The camp’s day began before dawn with appell, German for roll call, which required prisoners to stand in thin dresses for hours, even in snow. Female guards dressed in black capes lashed inmates with whips. Many women froze to death where they stood; those who collapsed from exhaustion were taken to their death. The prisoners fit for labor would then move on to grueling, often impossible, tasks in work gangs. The camp’s philosophy was deliberately counterintuitive: It allowed those capable of work to live, then it worked them to death.

Helm discovered that a significant minority of Ravenbrück’s camp guards were lesbians, drawn to the job for the opportunity it afforded them to meet other women during a time when lesbianism, like all homosexuality, was reviled. Lesbianism was also common among the prisoners.
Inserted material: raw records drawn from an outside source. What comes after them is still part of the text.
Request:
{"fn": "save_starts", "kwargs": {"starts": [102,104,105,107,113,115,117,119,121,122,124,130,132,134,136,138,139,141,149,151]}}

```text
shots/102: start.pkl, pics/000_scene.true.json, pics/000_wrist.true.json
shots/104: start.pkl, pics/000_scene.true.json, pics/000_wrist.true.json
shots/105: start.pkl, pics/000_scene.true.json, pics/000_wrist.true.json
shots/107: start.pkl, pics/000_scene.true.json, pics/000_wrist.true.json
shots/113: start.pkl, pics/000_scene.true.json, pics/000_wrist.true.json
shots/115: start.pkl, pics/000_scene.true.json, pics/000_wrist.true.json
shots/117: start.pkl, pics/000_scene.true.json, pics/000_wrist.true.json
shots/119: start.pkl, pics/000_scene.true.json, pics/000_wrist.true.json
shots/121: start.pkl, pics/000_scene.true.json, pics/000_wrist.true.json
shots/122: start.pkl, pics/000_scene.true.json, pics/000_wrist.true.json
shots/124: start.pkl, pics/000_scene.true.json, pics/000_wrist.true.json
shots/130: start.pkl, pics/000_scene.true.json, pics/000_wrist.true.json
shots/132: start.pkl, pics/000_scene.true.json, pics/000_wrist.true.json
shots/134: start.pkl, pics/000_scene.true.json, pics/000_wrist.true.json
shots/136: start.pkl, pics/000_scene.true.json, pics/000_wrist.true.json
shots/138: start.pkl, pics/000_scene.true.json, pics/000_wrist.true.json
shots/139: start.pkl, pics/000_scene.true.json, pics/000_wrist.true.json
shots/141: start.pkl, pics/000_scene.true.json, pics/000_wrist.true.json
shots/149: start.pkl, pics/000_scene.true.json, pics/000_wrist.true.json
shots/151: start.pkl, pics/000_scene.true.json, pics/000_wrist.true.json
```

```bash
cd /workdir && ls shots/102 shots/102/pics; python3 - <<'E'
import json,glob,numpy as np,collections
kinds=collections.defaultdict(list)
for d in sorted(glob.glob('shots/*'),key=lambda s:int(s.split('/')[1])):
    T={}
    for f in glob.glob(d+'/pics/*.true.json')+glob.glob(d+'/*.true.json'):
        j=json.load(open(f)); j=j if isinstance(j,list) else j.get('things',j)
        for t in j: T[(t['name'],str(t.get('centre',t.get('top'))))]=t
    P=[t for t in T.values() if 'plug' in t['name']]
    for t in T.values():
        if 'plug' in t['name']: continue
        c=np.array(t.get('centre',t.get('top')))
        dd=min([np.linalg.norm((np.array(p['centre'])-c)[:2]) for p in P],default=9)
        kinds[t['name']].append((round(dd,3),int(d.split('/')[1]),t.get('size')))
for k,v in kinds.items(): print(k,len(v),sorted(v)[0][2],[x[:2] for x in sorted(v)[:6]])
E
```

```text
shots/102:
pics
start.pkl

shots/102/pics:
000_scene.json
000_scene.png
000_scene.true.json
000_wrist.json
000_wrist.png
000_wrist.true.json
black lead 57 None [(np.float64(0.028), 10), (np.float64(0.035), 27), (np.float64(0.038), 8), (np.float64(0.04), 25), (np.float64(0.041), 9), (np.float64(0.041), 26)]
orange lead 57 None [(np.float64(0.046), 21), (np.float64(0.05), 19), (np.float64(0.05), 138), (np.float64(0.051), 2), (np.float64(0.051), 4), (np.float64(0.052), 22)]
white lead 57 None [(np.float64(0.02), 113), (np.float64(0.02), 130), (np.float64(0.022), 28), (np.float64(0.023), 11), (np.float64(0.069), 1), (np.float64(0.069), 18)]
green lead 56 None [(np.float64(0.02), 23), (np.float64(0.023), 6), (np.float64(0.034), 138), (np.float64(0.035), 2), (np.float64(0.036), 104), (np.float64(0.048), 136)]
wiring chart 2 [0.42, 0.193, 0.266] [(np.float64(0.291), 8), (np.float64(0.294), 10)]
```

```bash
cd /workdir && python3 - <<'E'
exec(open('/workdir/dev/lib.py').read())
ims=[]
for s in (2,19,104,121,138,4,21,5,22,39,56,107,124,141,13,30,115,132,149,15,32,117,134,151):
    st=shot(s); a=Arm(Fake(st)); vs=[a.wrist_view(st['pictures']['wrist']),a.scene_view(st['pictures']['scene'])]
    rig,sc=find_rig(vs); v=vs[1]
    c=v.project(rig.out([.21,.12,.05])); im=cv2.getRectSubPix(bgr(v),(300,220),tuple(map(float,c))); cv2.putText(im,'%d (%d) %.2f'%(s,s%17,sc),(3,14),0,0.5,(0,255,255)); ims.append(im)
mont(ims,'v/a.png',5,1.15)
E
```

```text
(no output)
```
Many took on men’s names and wore men’s clothing when they could get away with it.

Some of these lesbians were openly gay upon entering the camp. “During the previous Weimar [Republic] period, lesbianism and other forms of liberal lifestyles had been allowed and flourished,” said Helm. “When the Nazis came in, they cracked down on them.” Others, she said, were desperate for close friendships due to their daily hardships. In many cases, those alliances became sexual, facilitated, in part, by the tight sleeping quarters.

The women also sought refuge in different camp “families.” These included the Russian Red Army POWs, led by the courageous Yevgenia Lazarevna Klemm, who ordered her clan to march across the camp with heads held high and to reject the guards’ offers of preferential treatment if they became their camp spies. “Don’t break the circle,” Klemm entreated of her “girls,” who sabotaged the military equipment they were forced to make in a plant near the camp, because they knew it could be used against Russian troops.

“She had the strength of character to keep them together,” said Helm, who was deeply moved when she uncovered Klemm’s story. A beloved history teacher before the war, Klemm survived the camp only to commit suicide in postwar Russia. The Stalinist regime harassed her repeatedly and ultimately forbade her from teaching, her greatest joy.

Helm also discovered details about prisoner Elsa Krug, a prostitute from Düsseldorf. Even their fellow inmates wrote off the prostitutes as “lost souls” whom they never took the time to get to know. Yet Krug held power as a kapo—a prisoner who supervised other inmates. She ran the work gang in the camp’s kitchen supplies cellar, which afforded her the opportunity to smuggle out much-needed food for others. She disobeyed orders by refusing to beat her fellow inmates and was gassed to death as a result.

The stories of the camp prostitutes were only uncovered in the mid-’90s, said Helm. “Nobody wrote about the tragic cases of these young women, who were taken off the streets of Germany and killed or left to die in the camps.” She pointed out that none of the prostitutes were called to give evidence at the Hamburg War Crimes trials or at any later trials.

Other heroines emerge in Helm’s narrative, including the brave Polish “rabbits”—women who were mutilated in medical experiments at the camp’s “hospital.” In some operations, deep wounds were made to the women’s legs, which were then deliberately infected with bacteria. Drugs were then tested for their efficacy in healing the swollen, pus-filled limbs.

One rabbit, Krysia Czyz, used urine as invisible ink in the margins of the censored letters she sent to inform her family, and the Polish underground, of the unspeakable suffering in the camp. Miraculously, a clandestine radio station operating from Britain broadcast Czyz’s reports. The International Committee of the Red Cross in Geneva also received the information—as it did other news about the camps—but the organization refused to intervene. Helm found evidence of this in the files of a small museum of the Polish underground located in Northwest London.

Asked how she was able to write about such atrocities, Helm said, “It wasn’t so much the atrocity that was the problem, it was the sadness.” She cites the babies born in the camp and then deliberately starved to death. “That was the most painful of all. The extraordinary joy these women had when their babies were born and then how they watched them die. That was almost unwrite-able,” Helm said. “In fact, I haven’t written everything I read about.”